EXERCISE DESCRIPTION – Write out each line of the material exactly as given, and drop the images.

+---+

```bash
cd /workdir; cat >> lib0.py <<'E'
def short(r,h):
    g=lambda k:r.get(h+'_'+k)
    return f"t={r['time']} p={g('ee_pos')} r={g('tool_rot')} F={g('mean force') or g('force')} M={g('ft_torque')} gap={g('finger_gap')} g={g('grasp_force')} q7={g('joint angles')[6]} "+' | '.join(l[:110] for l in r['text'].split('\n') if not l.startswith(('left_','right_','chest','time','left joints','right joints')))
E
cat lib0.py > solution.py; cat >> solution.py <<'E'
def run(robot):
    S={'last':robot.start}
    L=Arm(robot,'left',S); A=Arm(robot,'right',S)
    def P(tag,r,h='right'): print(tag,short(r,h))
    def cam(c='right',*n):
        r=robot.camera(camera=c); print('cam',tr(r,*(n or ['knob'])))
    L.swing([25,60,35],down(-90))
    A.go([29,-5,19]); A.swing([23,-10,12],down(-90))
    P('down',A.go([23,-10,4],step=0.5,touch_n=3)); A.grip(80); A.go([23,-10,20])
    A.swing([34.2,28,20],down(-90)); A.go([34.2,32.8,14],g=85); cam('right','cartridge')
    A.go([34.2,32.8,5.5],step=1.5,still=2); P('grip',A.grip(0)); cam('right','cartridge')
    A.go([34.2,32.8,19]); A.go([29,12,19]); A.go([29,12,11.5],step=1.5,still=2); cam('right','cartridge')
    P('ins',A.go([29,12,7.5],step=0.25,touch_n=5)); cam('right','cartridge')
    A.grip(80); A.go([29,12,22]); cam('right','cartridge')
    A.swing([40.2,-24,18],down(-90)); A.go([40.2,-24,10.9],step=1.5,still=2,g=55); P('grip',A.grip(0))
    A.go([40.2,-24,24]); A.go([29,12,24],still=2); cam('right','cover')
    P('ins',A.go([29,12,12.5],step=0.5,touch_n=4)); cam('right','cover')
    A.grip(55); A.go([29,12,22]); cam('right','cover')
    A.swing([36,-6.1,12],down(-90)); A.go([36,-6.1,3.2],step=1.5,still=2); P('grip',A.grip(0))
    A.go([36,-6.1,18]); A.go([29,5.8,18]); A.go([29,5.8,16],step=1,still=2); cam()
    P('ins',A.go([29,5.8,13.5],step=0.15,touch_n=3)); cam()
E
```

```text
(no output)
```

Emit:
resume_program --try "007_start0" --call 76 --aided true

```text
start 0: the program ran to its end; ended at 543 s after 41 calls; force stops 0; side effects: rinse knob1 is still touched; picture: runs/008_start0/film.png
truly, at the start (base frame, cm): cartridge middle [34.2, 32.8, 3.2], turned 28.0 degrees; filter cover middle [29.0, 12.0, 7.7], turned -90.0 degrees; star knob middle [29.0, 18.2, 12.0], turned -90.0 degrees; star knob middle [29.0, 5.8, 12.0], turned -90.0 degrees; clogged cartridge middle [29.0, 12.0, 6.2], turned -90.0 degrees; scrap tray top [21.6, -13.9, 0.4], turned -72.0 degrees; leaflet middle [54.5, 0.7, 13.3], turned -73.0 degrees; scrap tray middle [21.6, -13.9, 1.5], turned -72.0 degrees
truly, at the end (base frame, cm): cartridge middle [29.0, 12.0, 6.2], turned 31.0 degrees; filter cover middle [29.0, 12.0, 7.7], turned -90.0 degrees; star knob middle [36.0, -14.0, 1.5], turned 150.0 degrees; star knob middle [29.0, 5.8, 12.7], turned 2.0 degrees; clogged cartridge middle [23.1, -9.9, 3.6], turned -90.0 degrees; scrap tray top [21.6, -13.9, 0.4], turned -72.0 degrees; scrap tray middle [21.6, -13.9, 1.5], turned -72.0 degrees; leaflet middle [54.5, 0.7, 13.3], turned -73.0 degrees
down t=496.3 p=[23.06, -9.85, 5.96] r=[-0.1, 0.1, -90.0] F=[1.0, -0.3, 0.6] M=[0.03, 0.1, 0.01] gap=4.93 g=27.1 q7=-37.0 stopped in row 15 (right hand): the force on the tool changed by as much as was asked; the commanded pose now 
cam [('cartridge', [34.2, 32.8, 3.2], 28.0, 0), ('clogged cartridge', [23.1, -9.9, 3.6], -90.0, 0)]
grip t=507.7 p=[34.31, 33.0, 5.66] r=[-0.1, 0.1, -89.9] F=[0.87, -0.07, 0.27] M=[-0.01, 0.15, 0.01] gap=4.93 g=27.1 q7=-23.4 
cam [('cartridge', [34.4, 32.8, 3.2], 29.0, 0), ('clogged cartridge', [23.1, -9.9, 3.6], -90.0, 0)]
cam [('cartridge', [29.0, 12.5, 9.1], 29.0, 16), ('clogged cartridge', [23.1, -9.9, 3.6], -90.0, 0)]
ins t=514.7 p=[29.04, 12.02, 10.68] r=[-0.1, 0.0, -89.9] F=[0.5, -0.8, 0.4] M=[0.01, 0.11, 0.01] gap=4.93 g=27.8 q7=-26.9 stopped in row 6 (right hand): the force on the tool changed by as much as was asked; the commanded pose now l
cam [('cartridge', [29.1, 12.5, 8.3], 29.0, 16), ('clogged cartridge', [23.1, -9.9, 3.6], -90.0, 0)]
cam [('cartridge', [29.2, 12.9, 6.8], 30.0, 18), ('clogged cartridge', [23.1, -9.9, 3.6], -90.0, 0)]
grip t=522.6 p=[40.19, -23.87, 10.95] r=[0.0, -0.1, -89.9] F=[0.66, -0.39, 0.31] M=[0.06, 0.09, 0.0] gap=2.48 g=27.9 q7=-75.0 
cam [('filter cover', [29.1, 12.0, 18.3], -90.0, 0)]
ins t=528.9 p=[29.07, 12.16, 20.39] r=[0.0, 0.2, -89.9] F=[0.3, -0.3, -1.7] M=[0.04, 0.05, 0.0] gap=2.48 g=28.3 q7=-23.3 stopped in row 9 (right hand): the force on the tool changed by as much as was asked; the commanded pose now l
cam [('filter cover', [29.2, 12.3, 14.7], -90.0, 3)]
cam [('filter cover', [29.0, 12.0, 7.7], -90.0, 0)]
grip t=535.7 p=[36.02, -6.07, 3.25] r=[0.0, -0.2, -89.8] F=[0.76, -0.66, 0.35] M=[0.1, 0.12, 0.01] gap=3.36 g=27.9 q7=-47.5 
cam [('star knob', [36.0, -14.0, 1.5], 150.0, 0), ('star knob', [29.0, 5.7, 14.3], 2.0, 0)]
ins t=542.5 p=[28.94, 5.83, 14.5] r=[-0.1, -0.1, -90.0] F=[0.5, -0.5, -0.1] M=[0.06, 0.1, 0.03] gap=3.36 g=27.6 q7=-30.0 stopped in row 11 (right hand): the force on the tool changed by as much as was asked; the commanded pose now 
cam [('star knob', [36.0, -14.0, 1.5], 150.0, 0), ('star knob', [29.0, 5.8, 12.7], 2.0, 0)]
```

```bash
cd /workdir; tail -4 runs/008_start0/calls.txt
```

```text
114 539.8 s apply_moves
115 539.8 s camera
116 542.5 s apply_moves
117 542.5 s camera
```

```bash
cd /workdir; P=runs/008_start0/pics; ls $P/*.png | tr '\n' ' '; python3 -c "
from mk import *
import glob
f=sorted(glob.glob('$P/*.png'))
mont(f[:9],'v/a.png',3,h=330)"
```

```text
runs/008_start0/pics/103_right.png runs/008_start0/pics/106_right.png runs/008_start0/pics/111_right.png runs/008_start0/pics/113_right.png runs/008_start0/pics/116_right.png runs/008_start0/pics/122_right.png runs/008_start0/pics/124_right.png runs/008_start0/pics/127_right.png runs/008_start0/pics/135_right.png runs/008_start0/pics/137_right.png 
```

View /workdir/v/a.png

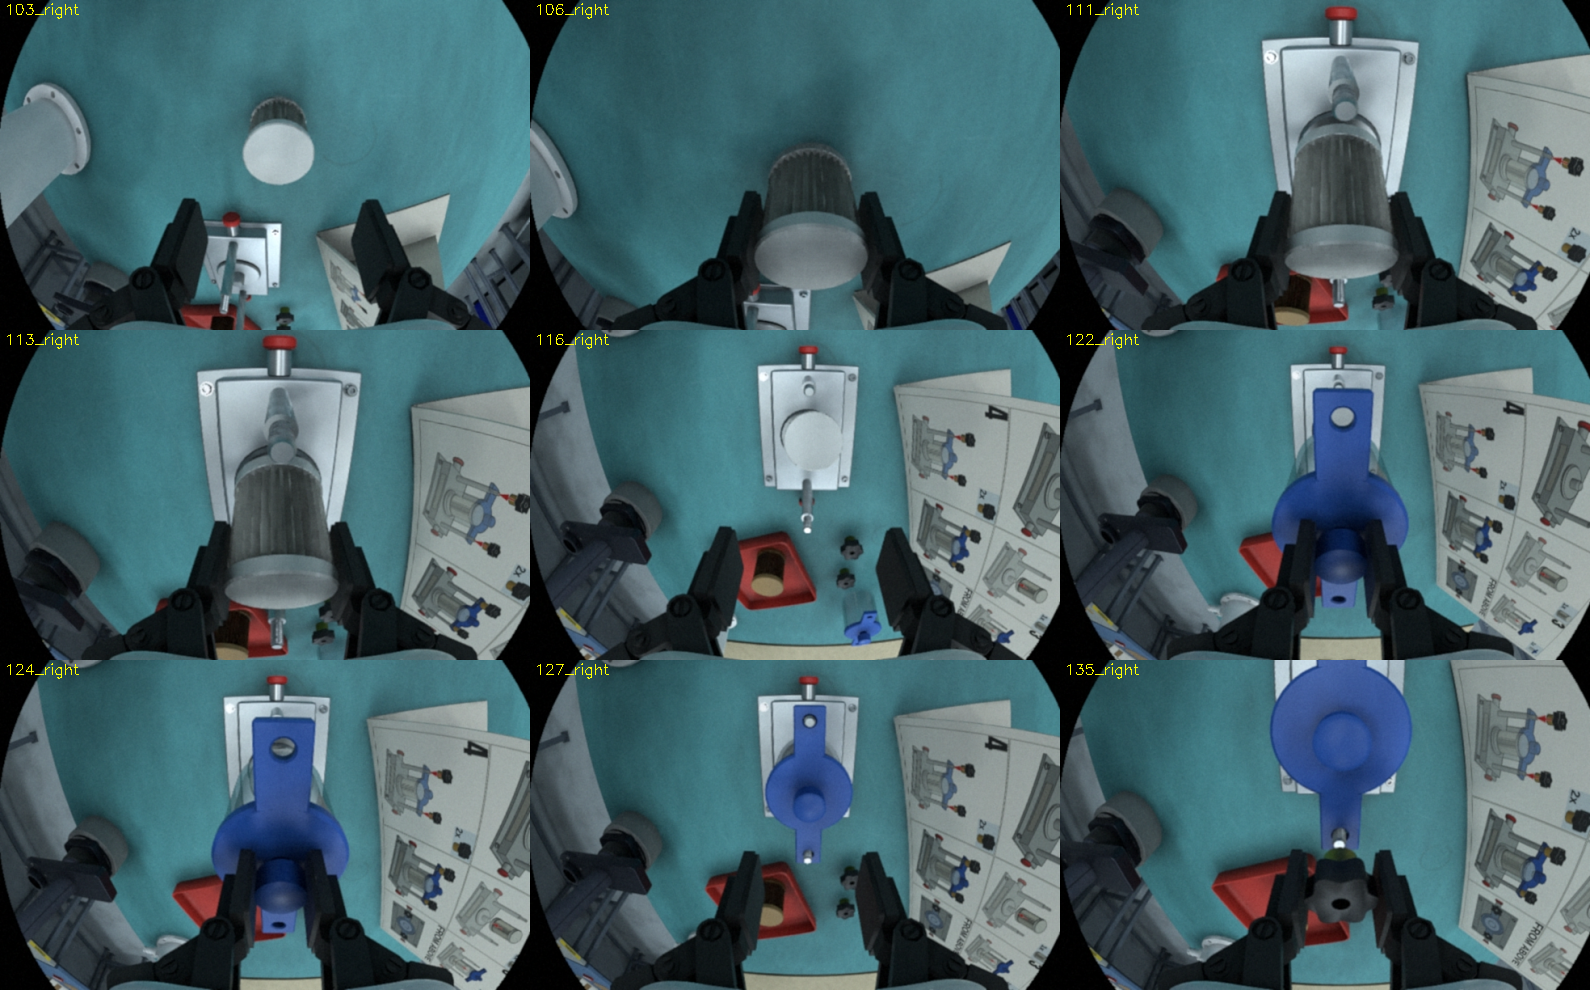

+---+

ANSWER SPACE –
```bash
cd /workdir; cat >> lib0.py <<'E'
def short(r,h):
    g=lambda k:r.get(h+'_'+k)
    return f"t={r['time']} p={g('ee_pos')} r={g('tool_rot')} F={g('mean force') or g('force')} M={g('ft_torque')} gap={g('finger_gap')} g={g('grasp_force')} q7={g('joint angles')[6]} "+' | '.join(l[:110] for l in r['text'].split('\n') if not l.startswith(('left_','right_','chest','time','left joints','right joints')))
E
cat lib0.py > solution.py; cat >> solution.py <<'E'
def run(robot):
    S={'last':robot.start}
    L=Arm(robot,'left',S); A=Arm(robot,'right',S)
    def P(tag,r,h='right'): print(tag,short(r,h))
    def cam(c='right',*n):
        r=robot.camera(camera=c); print('cam',tr(r,*(n or ['knob'])))
    L.swing([25,60,35],down(-90))
    A.go([29,-5,19]); A.swing([23,-10,12],down(-90))
    P('down',A.go([23,-10,4],step=0.5,touch_n=3)); A.grip(80); A.go([23,-10,20])
    A.swing([34.2,28,20],down(-90)); A.go([34.2,32.8,14],g=85); cam('right','cartridge')
    A.go([34.2,32.8,5.5],step=1.5,still=2); P('grip',A.grip(0)); cam('right','cartridge')
    A.go([34.2,32.8,19]); A.go([29,12,19]); A.go([29,12,11.5],step=1.5,still=2); cam('right','cartridge')
    P('ins',A.go([29,12,7.5],step=0.25,touch_n=5)); cam('right','cartridge')
    A.grip(80); A.go([29,12,22]); cam('right','cartridge')
    A.swing([40.2,-24,18],down(-90)); A.go([40.2,-24,10.9],step=1.5,still=2,g=55); P('grip',A.grip(0))
    A.go([40.2,-24,24]); A.go([29,12,24],still=2); cam('right','cover')
    P('ins',A.go([29,12,12.5],step=0.5,touch_n=4)); cam('right','cover')
    A.grip(55); A.go([29,12,22]); cam('right','cover')
    A.swing([36,-6.1,12],down(-90)); A.go([36,-6.1,3.2],step=1.5,still=2); P('grip',A.grip(0))
    A.go([36,-6.1,18]); A.go([29,5.8,18]); A.go([29,5.8,16],step=1,still=2); cam()
    P('ins',A.go([29,5.8,13.5],step=0.15,touch_n=3)); cam()
E
```

```text
(no output)
```

Emit:
resume_program --try "007_start0" --call 76 --aided true

```text
start 0: the program ran to its end; ended at 543 s after 41 calls; force stops 0; side effects: rinse knob1 is still touched; picture: runs/008_start0/film.png
truly, at the start (base frame, cm): cartridge middle [34.2, 32.8, 3.2], turned 28.0 degrees; filter cover middle [29.0, 12.0, 7.7], turned -90.0 degrees; star knob middle [29.0, 18.2, 12.0], turned -90.0 degrees; star knob middle [29.0, 5.8, 12.0], turned -90.0 degrees; clogged cartridge middle [29.0, 12.0, 6.2], turned -90.0 degrees; scrap tray top [21.6, -13.9, 0.4], turned -72.0 degrees; leaflet middle [54.5, 0.7, 13.3], turned -73.0 degrees; scrap tray middle [21.6, -13.9, 1.5], turned -72.0 degrees
truly, at the end (base frame, cm): cartridge middle [29.0, 12.0, 6.2], turned 31.0 degrees; filter cover middle [29.0, 12.0, 7.7], turned -90.0 degrees; star knob middle [36.0, -14.0, 1.5], turned 150.0 degrees; star knob middle [29.0, 5.8, 12.7], turned 2.0 degrees; clogged cartridge middle [23.1, -9.9, 3.6], turned -90.0 degrees; scrap tray top [21.6, -13.9, 0.4], turned -72.0 degrees; scrap tray middle [21.6, -13.9, 1.5], turned -72.0 degrees; leaflet middle [54.5, 0.7, 13.3], turned -73.0 degrees
down t=496.3 p=[23.06, -9.85, 5.96] r=[-0.1, 0.1, -90.0] F=[1.0, -0.3, 0.6] M=[0.03, 0.1, 0.01] gap=4.93 g=27.1 q7=-37.0 stopped in row 15 (right hand): the force on the tool changed by as much as was asked; the commanded pose now 
cam [('cartridge', [34.2, 32.8, 3.2], 28.0, 0), ('clogged cartridge', [23.1, -9.9, 3.6], -90.0, 0)]
grip t=507.7 p=[34.31, 33.0, 5.66] r=[-0.1, 0.1, -89.9] F=[0.87, -0.07, 0.27] M=[-0.01, 0.15, 0.01] gap=4.93 g=27.1 q7=-23.4 
cam [('cartridge', [34.4, 32.8, 3.2], 29.0, 0), ('clogged cartridge', [23.1, -9.9, 3.6], -90.0, 0)]
cam [('cartridge', [29.0, 12.5, 9.1], 29.0, 16), ('clogged cartridge', [23.1, -9.9, 3.6], -90.0, 0)]
ins t=514.7 p=[29.04, 12.02, 10.68] r=[-0.1, 0.0, -89.9] F=[0.5, -0.8, 0.4] M=[0.01, 0.11, 0.01] gap=4.93 g=27.8 q7=-26.9 stopped in row 6 (right hand): the force on the tool changed by as much as was asked; the commanded pose now l
cam [('cartridge', [29.1, 12.5, 8.3], 29.0, 16), ('clogged cartridge', [23.1, -9.9, 3.6], -90.0, 0)]
cam [('cartridge', [29.2, 12.9, 6.8], 30.0, 18), ('clogged cartridge', [23.1, -9.9, 3.6], -90.0, 0)]
grip t=522.6 p=[40.19, -23.87, 10.95] r=[0.0, -0.1, -89.9] F=[0.66, -0.39, 0.31] M=[0.06, 0.09, 0.0] gap=2.48 g=27.9 q7=-75.0 
cam [('filter cover', [29.1, 12.0, 18.3], -90.0, 0)]
ins t=528.9 p=[29.07, 12.16, 20.39] r=[0.0, 0.2, -89.9] F=[0.3, -0.3, -1.7] M=[0.04, 0.05, 0.0] gap=2.48 g=28.3 q7=-23.3 stopped in row 9 (right hand): the force on the tool changed by as much as was asked; the commanded pose now l
cam [('filter cover', [29.2, 12.3, 14.7], -90.0, 3)]
cam [('filter cover', [29.0, 12.0, 7.7], -90.0, 0)]
grip t=535.7 p=[36.02, -6.07, 3.25] r=[0.0, -0.2, -89.8] F=[0.76, -0.66, 0.35] M=[0.1, 0.12, 0.01] gap=3.36 g=27.9 q7=-47.5 
cam [('star knob', [36.0, -14.0, 1.5], 150.0, 0), ('star knob', [29.0, 5.7, 14.3], 2.0, 0)]
ins t=542.5 p=[28.94, 5.83, 14.5] r=[-0.1, -0.1, -90.0] F=[0.5, -0.5, -0.1] M=[0.06, 0.1, 0.03] gap=3.36 g=27.6 q7=-30.0 stopped in row 11 (right hand): the force on the tool changed by as much as was asked; the commanded pose now 
cam [('star knob', [36.0, -14.0, 1.5], 150.0, 0), ('star knob', [29.0, 5.8, 12.7], 2.0, 0)]
```

```bash
cd /workdir; tail -4 runs/008_start0/calls.txt
```

```text
114 539.8 s apply_moves
115 539.8 s camera
116 542.5 s apply_moves
117 542.5 s camera
```

```bash
cd /workdir; P=runs/008_start0/pics; ls $P/*.png | tr '\n' ' '; python3 -c "
from mk import *
import glob
f=sorted(glob.glob('$P/*.png'))
mont(f[:9],'v/a.png',3,h=330)"
```

```text
runs/008_start0/pics/103_right.png runs/008_start0/pics/106_right.png runs/008_start0/pics/111_right.png runs/008_start0/pics/113_right.png runs/008_start0/pics/116_right.png runs/008_start0/pics/122_right.png runs/008_start0/pics/124_right.png runs/008_start0/pics/127_right.png runs/008_start0/pics/135_right.png runs/008_start0/pics/137_right.png 
```

View /workdir/v/a.png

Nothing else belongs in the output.